А теперь эти страхи вдруг отменились. Потому что они мне поверили — как привыкли верить за эти два месяца.
Никто не придет, не напугает, не обидит. Самый страшный зверь — человек — нам больше не угрожает.
С остальным мы справимся. Завтра пойдем добывать дикий мед! Надо дымарь еще сделать и сетку накрепко пришить к полям соломенной шляпы. Совсем разорять гнезда я не стану, заберу только часть сот, жужжащим труженицам останется достаточно для того, чтобы перезимовать. Но для нас этот медок тоже станет драгоценным запасом.

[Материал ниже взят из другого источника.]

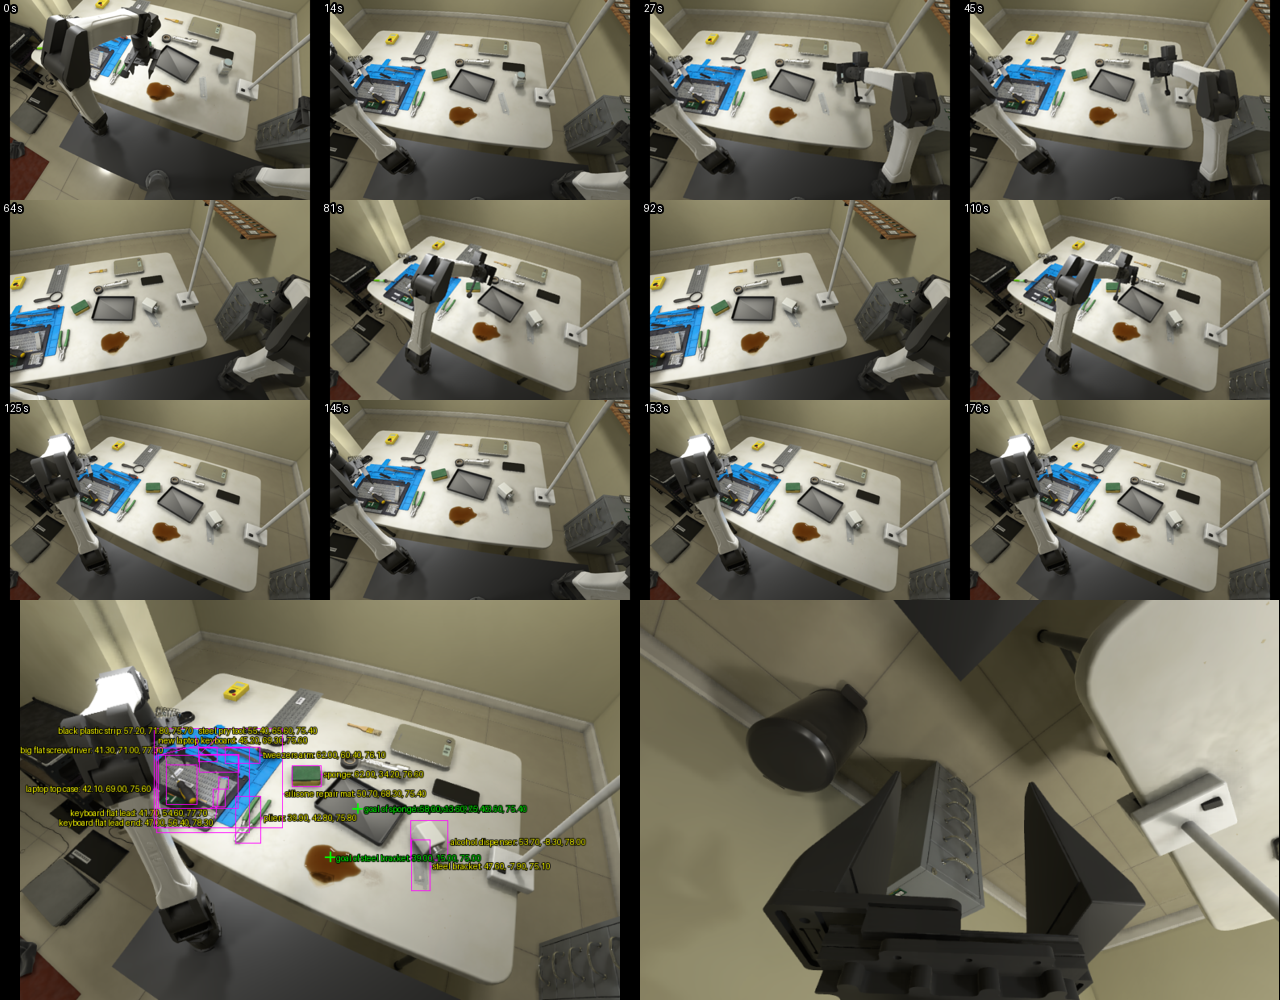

А любовь… однажды. В следующей жизни.
Глава 30
— Во поле березка стояла…
Осторожный взгляд поверх молоденькой поросли на самом краю леса. Никого. Отлично, отлично.
— Во поле кудрявая стояла…
Осенний лес цвел золотом и пурпуром, листва еще только начала облетать, и можно было спокойно наблюдать за околицей, не боясь, что меня обнаружат.
Тихонечко напевая себе под нос песенку про незаломанное деревце, я еще немного потопталась на месте, зорко вглядываясь в соломенные крыши овинов и верхушки изгороди.